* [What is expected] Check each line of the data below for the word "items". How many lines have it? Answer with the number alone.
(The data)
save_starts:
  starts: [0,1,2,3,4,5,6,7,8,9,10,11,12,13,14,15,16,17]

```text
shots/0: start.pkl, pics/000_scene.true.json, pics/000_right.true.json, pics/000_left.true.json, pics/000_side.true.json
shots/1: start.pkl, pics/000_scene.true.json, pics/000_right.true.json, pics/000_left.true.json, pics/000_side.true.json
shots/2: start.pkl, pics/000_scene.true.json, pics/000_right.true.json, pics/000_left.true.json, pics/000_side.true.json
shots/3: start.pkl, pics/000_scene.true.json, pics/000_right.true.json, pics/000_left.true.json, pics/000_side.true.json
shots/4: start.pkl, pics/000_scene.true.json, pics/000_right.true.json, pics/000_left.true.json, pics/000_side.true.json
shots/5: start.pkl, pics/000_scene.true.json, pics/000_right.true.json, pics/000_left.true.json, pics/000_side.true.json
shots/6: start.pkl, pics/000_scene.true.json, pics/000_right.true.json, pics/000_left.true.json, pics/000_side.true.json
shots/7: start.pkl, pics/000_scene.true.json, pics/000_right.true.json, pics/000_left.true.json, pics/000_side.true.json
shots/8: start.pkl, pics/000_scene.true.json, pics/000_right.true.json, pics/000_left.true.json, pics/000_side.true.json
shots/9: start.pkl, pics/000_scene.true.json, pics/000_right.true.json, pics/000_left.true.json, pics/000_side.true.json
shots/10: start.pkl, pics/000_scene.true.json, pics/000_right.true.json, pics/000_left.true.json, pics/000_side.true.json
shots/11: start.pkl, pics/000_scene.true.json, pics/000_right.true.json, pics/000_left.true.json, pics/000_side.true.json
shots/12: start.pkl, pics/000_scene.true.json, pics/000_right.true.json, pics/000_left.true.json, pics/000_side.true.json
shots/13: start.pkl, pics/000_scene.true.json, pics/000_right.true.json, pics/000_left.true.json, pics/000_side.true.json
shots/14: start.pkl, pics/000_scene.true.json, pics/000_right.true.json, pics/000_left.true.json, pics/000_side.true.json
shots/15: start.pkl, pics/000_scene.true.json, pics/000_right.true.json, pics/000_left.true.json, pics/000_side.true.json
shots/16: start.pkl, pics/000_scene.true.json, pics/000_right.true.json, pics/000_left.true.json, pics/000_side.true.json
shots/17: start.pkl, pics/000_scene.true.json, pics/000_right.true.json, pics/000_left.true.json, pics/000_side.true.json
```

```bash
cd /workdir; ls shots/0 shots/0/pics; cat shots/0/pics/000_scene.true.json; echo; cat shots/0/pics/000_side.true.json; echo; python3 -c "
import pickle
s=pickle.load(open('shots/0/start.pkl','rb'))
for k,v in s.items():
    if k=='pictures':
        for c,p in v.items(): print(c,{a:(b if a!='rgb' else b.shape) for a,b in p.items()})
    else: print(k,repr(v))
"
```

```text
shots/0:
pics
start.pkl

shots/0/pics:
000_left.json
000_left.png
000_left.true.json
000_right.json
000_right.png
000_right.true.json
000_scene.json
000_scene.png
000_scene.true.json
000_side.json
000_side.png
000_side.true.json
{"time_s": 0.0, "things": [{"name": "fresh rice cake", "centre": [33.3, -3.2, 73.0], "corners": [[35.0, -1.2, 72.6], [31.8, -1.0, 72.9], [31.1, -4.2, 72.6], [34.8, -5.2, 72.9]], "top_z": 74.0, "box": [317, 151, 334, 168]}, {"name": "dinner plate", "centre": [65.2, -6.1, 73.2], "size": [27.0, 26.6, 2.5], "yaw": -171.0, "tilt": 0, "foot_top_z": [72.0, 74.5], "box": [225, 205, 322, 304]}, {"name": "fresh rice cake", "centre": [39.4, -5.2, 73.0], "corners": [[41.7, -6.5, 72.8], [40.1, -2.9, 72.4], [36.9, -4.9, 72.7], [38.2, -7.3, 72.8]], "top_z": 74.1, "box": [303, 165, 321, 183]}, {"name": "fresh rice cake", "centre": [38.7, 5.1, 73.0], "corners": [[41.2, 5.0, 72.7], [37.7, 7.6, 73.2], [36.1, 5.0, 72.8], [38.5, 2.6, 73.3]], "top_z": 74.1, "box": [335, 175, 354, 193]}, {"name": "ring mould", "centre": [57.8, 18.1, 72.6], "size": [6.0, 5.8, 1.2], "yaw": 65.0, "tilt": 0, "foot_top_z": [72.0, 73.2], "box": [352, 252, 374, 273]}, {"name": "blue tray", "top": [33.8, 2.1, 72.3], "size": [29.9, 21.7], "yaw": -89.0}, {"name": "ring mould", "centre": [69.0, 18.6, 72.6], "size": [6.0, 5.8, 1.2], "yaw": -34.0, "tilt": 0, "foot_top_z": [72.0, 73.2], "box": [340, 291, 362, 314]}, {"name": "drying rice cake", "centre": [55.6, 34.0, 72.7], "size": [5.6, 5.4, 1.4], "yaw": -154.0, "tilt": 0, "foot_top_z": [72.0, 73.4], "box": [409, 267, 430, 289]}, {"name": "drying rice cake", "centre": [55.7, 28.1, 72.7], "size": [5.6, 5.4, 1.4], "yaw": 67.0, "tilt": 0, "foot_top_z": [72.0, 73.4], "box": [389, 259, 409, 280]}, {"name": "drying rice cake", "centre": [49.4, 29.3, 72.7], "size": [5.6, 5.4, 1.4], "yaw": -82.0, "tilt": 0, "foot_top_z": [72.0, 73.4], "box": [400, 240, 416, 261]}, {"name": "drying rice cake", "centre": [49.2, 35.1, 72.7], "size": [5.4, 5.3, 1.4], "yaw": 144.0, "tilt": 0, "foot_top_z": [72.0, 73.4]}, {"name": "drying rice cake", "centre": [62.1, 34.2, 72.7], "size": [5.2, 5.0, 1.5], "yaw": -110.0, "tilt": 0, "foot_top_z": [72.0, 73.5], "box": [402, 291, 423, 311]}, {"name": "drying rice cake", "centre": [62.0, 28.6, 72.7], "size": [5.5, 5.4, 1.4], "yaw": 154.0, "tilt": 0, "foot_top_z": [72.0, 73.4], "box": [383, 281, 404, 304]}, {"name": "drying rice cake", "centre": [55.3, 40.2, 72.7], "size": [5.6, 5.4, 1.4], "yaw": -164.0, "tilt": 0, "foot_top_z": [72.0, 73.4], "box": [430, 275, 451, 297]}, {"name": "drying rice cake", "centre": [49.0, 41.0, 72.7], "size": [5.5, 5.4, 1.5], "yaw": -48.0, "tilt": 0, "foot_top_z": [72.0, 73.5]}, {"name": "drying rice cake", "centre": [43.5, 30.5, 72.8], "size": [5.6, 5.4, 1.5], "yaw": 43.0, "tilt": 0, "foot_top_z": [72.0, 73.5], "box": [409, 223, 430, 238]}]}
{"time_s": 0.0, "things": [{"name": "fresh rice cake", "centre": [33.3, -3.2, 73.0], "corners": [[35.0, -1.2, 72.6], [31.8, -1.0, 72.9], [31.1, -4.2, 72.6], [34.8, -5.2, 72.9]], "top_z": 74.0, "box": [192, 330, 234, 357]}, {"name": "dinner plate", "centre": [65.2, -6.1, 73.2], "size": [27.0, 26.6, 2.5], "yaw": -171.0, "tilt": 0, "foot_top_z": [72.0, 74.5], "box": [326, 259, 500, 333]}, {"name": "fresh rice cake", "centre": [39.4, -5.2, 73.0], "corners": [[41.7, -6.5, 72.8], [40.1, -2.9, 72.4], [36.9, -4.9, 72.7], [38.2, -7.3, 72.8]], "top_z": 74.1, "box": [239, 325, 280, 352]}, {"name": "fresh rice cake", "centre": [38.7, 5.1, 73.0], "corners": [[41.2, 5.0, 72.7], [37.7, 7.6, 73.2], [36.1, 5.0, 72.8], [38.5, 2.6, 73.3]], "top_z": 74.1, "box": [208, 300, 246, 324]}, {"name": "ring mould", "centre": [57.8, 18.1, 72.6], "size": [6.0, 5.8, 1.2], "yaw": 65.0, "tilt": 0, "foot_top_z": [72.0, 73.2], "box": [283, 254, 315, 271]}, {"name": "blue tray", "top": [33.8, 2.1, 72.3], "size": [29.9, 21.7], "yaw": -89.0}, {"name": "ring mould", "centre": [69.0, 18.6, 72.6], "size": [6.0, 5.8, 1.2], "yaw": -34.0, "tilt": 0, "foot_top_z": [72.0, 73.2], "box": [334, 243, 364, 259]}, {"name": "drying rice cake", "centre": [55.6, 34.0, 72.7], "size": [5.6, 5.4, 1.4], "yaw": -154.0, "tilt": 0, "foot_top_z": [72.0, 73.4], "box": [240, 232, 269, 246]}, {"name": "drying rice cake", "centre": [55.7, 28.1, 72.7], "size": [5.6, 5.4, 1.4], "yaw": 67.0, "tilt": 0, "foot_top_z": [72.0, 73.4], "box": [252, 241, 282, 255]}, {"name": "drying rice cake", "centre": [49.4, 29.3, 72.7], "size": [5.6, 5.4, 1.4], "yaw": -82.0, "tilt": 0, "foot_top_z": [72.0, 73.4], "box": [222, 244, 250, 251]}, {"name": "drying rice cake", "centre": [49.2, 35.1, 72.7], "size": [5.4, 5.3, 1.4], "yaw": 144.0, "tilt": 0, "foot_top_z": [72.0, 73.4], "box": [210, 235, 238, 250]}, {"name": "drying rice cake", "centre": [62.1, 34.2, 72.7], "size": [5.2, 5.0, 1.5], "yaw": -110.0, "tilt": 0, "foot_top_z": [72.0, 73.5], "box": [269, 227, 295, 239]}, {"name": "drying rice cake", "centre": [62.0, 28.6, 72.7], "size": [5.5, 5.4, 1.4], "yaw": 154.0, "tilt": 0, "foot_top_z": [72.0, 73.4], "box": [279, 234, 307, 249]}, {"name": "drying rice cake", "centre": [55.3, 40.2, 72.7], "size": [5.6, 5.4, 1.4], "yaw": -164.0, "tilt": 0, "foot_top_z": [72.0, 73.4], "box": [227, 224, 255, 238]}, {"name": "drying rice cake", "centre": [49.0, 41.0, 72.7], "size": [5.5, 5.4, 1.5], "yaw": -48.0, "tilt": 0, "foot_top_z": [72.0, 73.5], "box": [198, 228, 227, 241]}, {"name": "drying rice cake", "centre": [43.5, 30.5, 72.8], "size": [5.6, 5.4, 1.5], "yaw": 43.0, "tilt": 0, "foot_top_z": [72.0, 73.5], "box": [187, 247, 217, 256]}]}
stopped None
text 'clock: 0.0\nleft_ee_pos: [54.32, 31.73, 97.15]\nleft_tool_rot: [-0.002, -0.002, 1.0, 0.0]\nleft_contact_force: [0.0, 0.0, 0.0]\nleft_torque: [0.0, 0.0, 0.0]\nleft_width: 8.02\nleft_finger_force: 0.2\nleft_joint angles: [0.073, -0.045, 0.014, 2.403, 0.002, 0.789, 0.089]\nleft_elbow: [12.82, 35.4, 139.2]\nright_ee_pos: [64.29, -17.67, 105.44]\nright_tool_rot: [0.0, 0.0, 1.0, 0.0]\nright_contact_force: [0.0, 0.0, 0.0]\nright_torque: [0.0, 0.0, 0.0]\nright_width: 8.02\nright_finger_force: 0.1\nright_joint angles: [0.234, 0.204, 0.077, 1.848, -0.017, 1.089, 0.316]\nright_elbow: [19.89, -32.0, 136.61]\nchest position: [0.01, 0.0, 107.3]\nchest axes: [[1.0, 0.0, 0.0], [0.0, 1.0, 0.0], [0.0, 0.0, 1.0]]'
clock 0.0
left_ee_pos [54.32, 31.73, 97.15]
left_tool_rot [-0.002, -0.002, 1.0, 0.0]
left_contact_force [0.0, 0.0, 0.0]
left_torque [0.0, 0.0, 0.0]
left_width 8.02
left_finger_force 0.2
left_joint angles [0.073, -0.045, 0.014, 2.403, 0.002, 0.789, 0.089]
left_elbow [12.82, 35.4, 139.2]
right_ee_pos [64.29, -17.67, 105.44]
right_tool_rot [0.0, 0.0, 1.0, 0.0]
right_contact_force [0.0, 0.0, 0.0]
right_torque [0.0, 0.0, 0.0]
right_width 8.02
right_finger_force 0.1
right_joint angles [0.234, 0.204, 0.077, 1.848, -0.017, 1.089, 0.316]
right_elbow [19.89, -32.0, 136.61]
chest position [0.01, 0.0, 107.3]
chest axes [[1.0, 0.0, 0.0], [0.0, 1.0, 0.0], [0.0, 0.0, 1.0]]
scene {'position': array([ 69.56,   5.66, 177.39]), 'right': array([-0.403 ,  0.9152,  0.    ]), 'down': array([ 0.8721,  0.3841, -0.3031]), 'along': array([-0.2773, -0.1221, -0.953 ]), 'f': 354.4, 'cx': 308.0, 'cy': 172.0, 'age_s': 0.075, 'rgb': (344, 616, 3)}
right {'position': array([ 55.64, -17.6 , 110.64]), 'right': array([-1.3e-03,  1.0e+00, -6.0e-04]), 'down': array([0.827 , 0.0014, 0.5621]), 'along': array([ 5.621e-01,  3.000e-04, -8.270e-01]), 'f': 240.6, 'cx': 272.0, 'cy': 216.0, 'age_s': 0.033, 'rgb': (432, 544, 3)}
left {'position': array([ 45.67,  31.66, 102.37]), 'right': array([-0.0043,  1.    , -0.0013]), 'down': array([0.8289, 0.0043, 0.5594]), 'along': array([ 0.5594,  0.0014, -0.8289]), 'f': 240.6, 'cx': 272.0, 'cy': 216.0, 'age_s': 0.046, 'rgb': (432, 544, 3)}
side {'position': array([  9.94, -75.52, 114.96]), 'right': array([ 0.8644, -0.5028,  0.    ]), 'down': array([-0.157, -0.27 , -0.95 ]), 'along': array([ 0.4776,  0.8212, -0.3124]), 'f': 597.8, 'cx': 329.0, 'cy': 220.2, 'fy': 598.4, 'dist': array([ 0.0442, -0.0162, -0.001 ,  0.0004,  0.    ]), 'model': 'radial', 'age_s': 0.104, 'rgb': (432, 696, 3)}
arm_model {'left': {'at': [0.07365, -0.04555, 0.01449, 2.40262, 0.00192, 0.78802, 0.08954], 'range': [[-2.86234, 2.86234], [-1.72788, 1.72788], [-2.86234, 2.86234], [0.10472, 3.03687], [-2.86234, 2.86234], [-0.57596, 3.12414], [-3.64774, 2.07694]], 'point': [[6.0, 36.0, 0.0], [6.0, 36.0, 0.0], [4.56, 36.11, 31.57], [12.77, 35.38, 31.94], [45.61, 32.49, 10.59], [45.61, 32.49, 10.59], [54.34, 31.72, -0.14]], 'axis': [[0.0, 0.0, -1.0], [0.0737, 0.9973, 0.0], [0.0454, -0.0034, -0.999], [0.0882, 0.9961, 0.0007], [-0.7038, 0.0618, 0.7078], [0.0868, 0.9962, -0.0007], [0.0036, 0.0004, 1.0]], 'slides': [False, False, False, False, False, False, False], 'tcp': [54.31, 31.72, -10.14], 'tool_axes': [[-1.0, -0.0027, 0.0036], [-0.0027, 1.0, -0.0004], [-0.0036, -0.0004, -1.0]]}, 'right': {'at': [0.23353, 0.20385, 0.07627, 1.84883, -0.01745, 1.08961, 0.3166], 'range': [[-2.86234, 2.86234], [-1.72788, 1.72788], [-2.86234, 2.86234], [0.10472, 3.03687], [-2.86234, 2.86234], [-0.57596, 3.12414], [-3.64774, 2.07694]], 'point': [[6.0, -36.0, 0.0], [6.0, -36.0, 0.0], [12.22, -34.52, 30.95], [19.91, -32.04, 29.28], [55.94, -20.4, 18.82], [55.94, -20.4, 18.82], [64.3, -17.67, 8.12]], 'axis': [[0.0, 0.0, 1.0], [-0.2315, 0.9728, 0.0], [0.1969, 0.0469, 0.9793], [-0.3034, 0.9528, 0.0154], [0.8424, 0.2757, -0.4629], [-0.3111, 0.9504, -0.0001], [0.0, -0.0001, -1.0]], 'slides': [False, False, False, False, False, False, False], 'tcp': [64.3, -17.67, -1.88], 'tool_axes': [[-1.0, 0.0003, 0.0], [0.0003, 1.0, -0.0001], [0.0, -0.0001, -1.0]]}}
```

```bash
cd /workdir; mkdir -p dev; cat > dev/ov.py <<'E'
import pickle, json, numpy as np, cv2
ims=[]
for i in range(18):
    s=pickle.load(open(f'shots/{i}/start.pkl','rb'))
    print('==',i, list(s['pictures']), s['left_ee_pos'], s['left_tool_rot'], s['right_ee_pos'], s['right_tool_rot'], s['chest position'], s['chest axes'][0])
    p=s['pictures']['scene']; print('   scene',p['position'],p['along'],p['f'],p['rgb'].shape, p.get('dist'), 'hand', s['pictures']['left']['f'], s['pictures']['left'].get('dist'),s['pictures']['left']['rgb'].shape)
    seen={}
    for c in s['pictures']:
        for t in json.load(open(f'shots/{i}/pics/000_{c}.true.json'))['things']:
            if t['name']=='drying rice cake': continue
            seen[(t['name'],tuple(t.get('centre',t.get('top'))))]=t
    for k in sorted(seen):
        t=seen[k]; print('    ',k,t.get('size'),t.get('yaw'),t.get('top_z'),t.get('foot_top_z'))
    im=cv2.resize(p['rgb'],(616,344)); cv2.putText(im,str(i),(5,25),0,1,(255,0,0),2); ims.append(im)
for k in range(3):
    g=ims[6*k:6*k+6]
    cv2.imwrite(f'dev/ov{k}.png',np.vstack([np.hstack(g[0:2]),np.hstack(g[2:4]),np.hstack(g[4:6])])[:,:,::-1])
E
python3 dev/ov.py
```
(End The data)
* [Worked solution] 2